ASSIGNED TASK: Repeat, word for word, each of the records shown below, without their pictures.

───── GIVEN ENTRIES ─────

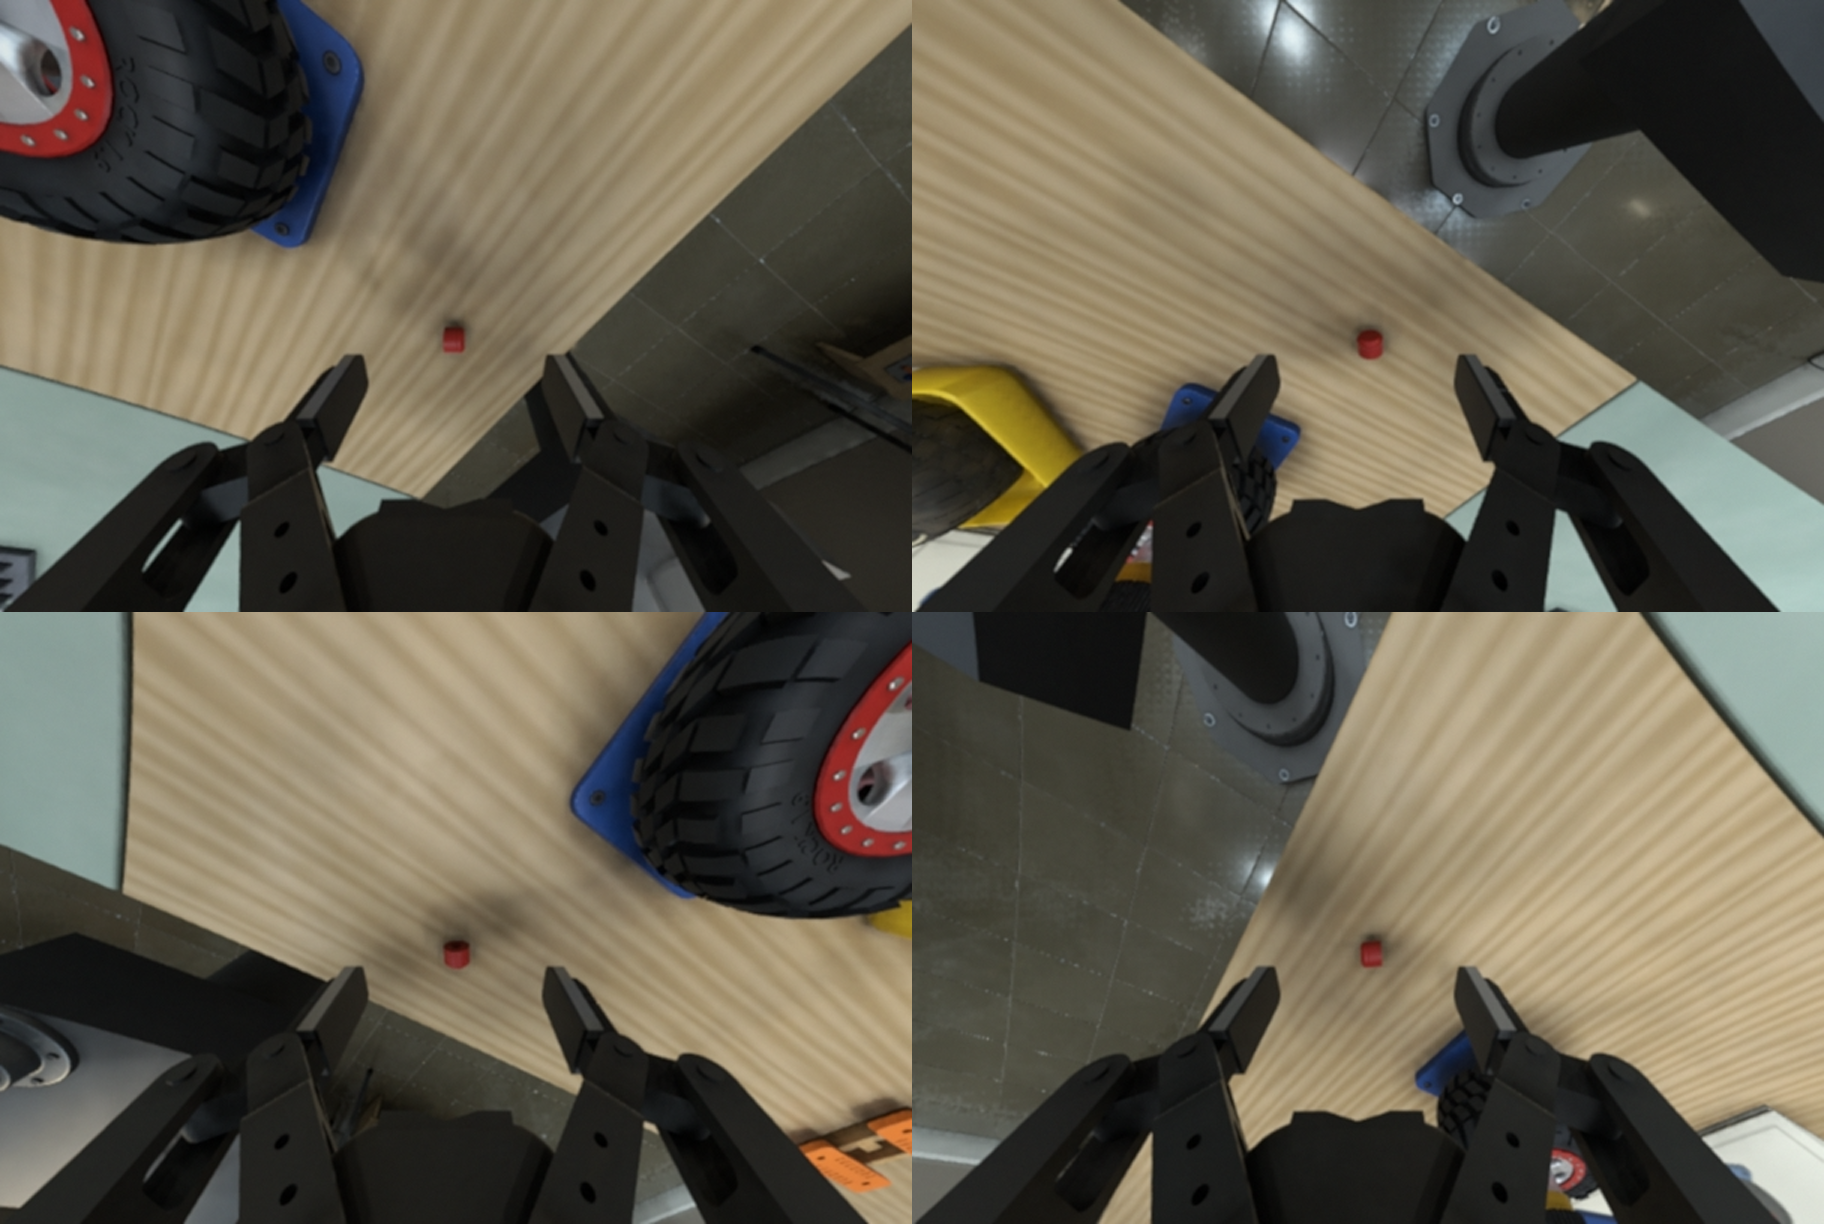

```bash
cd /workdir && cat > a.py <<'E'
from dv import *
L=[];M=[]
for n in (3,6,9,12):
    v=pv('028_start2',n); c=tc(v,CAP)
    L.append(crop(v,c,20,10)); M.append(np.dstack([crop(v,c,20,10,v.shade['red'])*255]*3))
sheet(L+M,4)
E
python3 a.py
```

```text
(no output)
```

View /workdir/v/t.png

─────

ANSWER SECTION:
```bash
cd /workdir && cat > a.py <<'E'
from dv import *
L=[];M=[]
for n in (3,6,9,12):
    v=pv('028_start2',n); c=tc(v,CAP)
    L.append(crop(v,c,20,10)); M.append(np.dstack([crop(v,c,20,10,v.shade['red'])*255]*3))
sheet(L+M,4)
E
python3 a.py
```

```text
(no output)
```

View /workdir/v/t.png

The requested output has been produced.